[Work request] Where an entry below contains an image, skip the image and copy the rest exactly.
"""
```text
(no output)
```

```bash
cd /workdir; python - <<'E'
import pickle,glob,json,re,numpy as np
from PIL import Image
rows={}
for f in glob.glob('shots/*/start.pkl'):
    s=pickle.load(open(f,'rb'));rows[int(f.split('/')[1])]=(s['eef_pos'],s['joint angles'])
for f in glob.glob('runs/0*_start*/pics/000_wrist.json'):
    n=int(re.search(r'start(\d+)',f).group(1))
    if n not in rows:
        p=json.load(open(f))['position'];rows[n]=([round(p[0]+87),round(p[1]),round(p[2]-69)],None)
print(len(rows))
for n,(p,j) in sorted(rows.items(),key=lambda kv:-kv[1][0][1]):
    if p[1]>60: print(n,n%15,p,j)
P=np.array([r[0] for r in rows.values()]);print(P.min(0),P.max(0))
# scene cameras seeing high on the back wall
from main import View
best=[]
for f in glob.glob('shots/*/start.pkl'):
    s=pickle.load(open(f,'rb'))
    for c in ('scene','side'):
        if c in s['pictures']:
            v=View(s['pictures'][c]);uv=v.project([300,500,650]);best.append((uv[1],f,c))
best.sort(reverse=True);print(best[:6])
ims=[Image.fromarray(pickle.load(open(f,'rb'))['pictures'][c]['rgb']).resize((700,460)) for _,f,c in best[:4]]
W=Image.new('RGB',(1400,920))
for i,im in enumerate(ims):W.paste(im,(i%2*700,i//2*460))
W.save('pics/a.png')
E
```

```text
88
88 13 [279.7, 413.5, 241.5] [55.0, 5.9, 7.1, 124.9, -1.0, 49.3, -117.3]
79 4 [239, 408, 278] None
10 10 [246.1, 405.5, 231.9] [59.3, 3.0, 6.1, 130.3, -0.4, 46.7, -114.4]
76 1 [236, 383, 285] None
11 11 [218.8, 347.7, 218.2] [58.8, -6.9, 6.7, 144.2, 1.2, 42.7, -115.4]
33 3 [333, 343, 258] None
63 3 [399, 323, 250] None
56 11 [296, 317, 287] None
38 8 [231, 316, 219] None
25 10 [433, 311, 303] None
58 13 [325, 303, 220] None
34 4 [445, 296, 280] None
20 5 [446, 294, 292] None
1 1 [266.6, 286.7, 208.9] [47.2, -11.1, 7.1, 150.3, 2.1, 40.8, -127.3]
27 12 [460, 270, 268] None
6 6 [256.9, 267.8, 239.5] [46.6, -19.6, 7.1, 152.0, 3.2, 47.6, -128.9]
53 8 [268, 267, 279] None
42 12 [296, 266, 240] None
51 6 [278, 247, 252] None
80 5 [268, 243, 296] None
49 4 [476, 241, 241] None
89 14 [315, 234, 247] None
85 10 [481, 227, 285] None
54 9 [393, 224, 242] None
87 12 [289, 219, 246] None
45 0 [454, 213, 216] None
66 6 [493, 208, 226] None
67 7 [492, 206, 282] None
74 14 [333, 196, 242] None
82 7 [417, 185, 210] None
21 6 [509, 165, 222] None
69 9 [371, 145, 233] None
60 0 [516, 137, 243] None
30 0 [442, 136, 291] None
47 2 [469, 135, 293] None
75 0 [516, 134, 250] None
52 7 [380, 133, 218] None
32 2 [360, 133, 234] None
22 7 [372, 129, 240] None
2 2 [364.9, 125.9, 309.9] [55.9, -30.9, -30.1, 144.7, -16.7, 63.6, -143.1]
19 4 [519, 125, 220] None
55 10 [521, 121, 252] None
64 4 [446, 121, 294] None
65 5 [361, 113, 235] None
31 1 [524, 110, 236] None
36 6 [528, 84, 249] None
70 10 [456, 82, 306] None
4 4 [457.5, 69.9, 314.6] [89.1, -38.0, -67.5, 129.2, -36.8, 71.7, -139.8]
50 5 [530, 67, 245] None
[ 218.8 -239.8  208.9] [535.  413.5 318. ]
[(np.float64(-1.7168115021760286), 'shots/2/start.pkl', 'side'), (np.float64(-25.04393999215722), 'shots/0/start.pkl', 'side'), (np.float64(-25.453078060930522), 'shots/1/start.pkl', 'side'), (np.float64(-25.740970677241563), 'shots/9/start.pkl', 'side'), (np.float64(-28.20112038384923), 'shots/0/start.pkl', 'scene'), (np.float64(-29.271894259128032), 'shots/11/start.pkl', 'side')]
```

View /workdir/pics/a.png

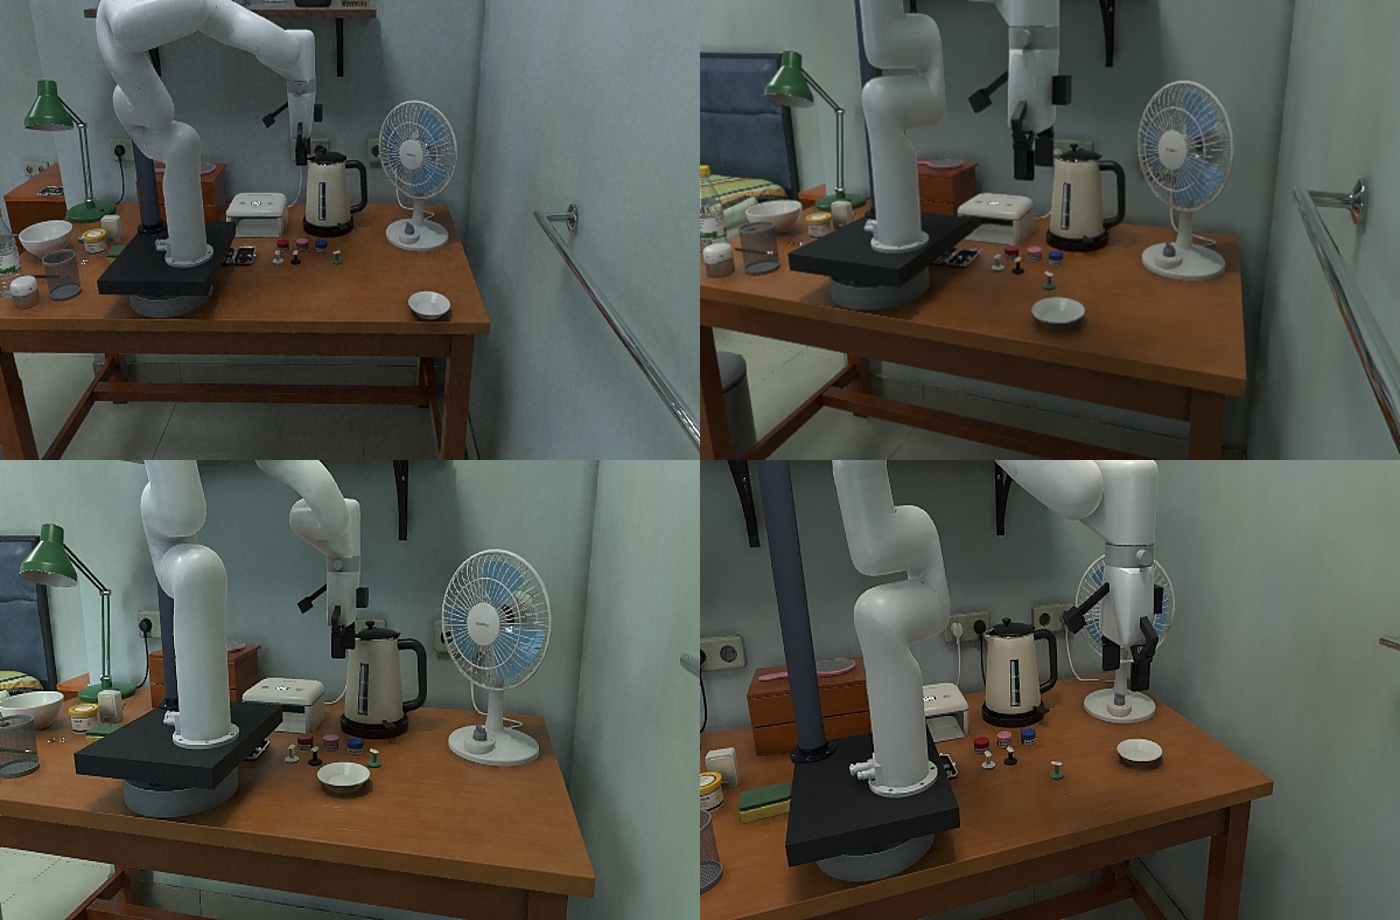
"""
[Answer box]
```text
(no output)
```

```bash
cd /workdir; python - <<'E'
import pickle,glob,json,re,numpy as np
from PIL import Image
rows={}
for f in glob.glob('shots/*/start.pkl'):
    s=pickle.load(open(f,'rb'));rows[int(f.split('/')[1])]=(s['eef_pos'],s['joint angles'])
for f in glob.glob('runs/0*_start*/pics/000_wrist.json'):
    n=int(re.search(r'start(\d+)',f).group(1))
    if n not in rows:
        p=json.load(open(f))['position'];rows[n]=([round(p[0]+87),round(p[1]),round(p[2]-69)],None)
print(len(rows))
for n,(p,j) in sorted(rows.items(),key=lambda kv:-kv[1][0][1]):
    if p[1]>60: print(n,n%15,p,j)
P=np.array([r[0] for r in rows.values()]);print(P.min(0),P.max(0))
# scene cameras seeing high on the back wall
from main import View
best=[]
for f in glob.glob('shots/*/start.pkl'):
    s=pickle.load(open(f,'rb'))
    for c in ('scene','side'):
        if c in s['pictures']:
            v=View(s['pictures'][c]);uv=v.project([300,500,650]);best.append((uv[1],f,c))
best.sort(reverse=True);print(best[:6])
ims=[Image.fromarray(pickle.load(open(f,'rb'))['pictures'][c]['rgb']).resize((700,460)) for _,f,c in best[:4]]
W=Image.new('RGB',(1400,920))
for i,im in enumerate(ims):W.paste(im,(i%2*700,i//2*460))
W.save('pics/a.png')
E
```

```text
88
88 13 [279.7, 413.5, 241.5] [55.0, 5.9, 7.1, 124.9, -1.0, 49.3, -117.3]
79 4 [239, 408, 278] None
10 10 [246.1, 405.5, 231.9] [59.3, 3.0, 6.1, 130.3, -0.4, 46.7, -114.4]
76 1 [236, 383, 285] None
11 11 [218.8, 347.7, 218.2] [58.8, -6.9, 6.7, 144.2, 1.2, 42.7, -115.4]
33 3 [333, 343, 258] None
63 3 [399, 323, 250] None
56 11 [296, 317, 287] None
38 8 [231, 316, 219] None
25 10 [433, 311, 303] None
58 13 [325, 303, 220] None
34 4 [445, 296, 280] None
20 5 [446, 294, 292] None
1 1 [266.6, 286.7, 208.9] [47.2, -11.1, 7.1, 150.3, 2.1, 40.8, -127.3]
27 12 [460, 270, 268] None
6 6 [256.9, 267.8, 239.5] [46.6, -19.6, 7.1, 152.0, 3.2, 47.6, -128.9]
53 8 [268, 267, 279] None
42 12 [296, 266, 240] None
51 6 [278, 247, 252] None
80 5 [268, 243, 296] None
49 4 [476, 241, 241] None
89 14 [315, 234, 247] None
85 10 [481, 227, 285] None
54 9 [393, 224, 242] None
87 12 [289, 219, 246] None
45 0 [454, 213, 216] None
66 6 [493, 208, 226] None
67 7 [492, 206, 282] None
74 14 [333, 196, 242] None
82 7 [417, 185, 210] None
21 6 [509, 165, 222] None
69 9 [371, 145, 233] None
60 0 [516, 137, 243] None
30 0 [442, 136, 291] None
47 2 [469, 135, 293] None
75 0 [516, 134, 250] None
52 7 [380, 133, 218] None
32 2 [360, 133, 234] None
22 7 [372, 129, 240] None
2 2 [364.9, 125.9, 309.9] [55.9, -30.9, -30.1, 144.7, -16.7, 63.6, -143.1]
19 4 [519, 125, 220] None
55 10 [521, 121, 252] None
64 4 [446, 121, 294] None
65 5 [361, 113, 235] None
31 1 [524, 110, 236] None
36 6 [528, 84, 249] None
70 10 [456, 82, 306] None
4 4 [457.5, 69.9, 314.6] [89.1, -38.0, -67.5, 129.2, -36.8, 71.7, -139.8]
50 5 [530, 67, 245] None
[ 218.8 -239.8  208.9] [535.  413.5 318. ]
[(np.float64(-1.7168115021760286), 'shots/2/start.pkl', 'side'), (np.float64(-25.04393999215722), 'shots/0/start.pkl', 'side'), (np.float64(-25.453078060930522), 'shots/1/start.pkl', 'side'), (np.float64(-25.740970677241563), 'shots/9/start.pkl', 'side'), (np.float64(-28.20112038384923), 'shots/0/start.pkl', 'scene'), (np.float64(-29.271894259128032), 'shots/11/start.pkl', 'side')]
```

View /workdir/pics/a.png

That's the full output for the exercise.